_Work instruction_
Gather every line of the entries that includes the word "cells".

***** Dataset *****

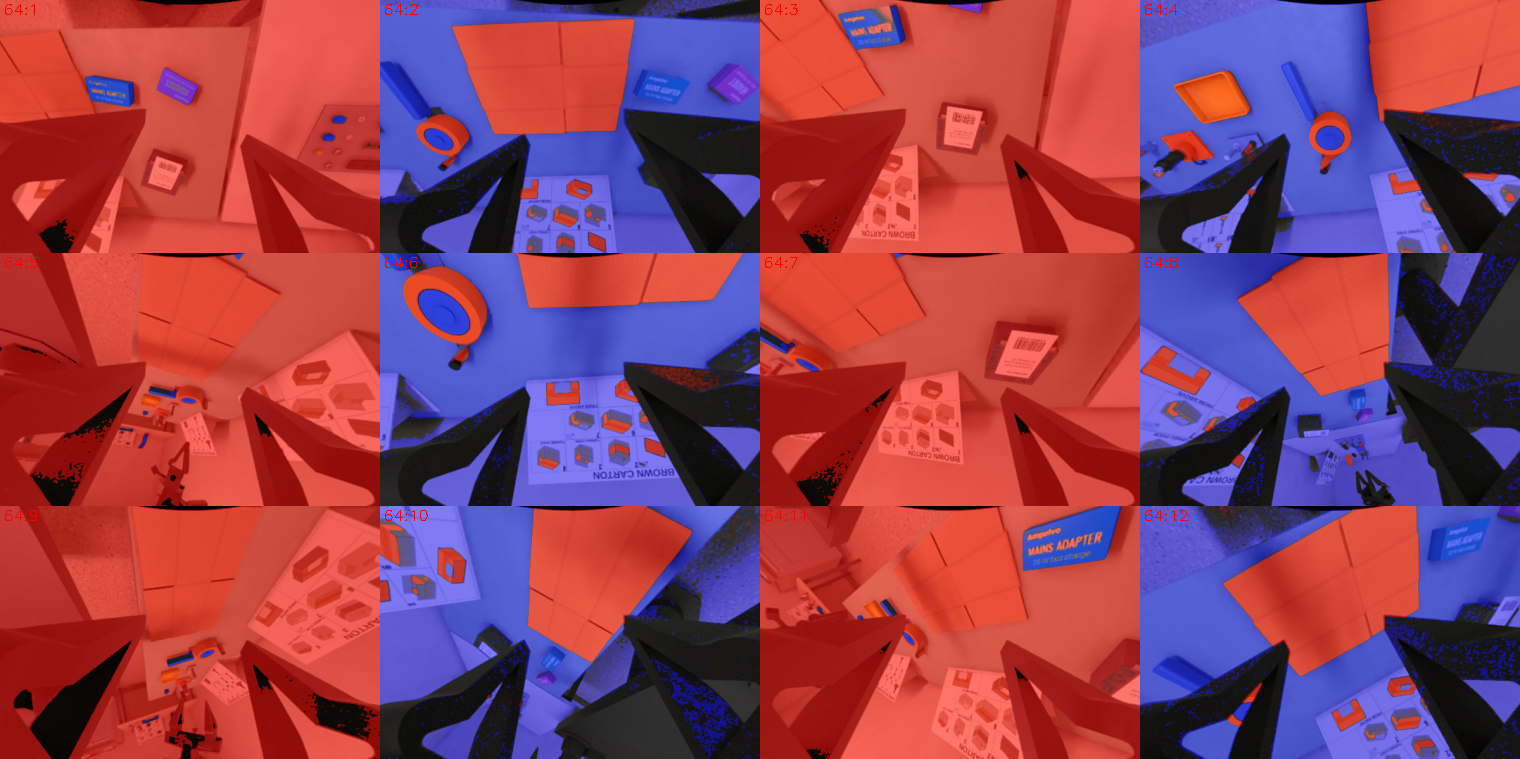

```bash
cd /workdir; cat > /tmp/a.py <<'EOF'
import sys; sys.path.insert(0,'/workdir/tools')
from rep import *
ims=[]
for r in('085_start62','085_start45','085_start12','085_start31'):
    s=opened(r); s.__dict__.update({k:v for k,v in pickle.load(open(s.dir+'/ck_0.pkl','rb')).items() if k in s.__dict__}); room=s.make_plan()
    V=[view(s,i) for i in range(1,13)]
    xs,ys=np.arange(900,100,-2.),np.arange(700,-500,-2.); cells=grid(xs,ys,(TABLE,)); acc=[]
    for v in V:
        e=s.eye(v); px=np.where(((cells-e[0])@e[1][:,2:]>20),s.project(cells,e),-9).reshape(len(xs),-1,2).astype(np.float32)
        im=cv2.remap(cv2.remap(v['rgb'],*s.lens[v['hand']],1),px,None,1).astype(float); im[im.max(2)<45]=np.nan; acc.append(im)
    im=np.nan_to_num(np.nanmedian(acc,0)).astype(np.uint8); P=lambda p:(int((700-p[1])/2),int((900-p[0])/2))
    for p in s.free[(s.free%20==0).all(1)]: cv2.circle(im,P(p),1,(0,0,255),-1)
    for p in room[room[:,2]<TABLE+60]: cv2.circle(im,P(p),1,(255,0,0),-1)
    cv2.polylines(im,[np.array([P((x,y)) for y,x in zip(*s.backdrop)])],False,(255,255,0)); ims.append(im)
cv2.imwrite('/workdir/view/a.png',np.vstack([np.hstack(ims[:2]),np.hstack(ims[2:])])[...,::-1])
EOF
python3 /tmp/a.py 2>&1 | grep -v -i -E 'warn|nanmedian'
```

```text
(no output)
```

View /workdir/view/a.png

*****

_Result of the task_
    xs,ys=np.arange(900,100,-2.),np.arange(700,-500,-2.); cells=grid(xs,ys,(TABLE,)); acc=[]
        e=s.eye(v); px=np.where(((cells-e[0])@e[1][:,2:]>20),s.project(cells,e),-9).reshape(len(xs),-1,2).astype(np.float32)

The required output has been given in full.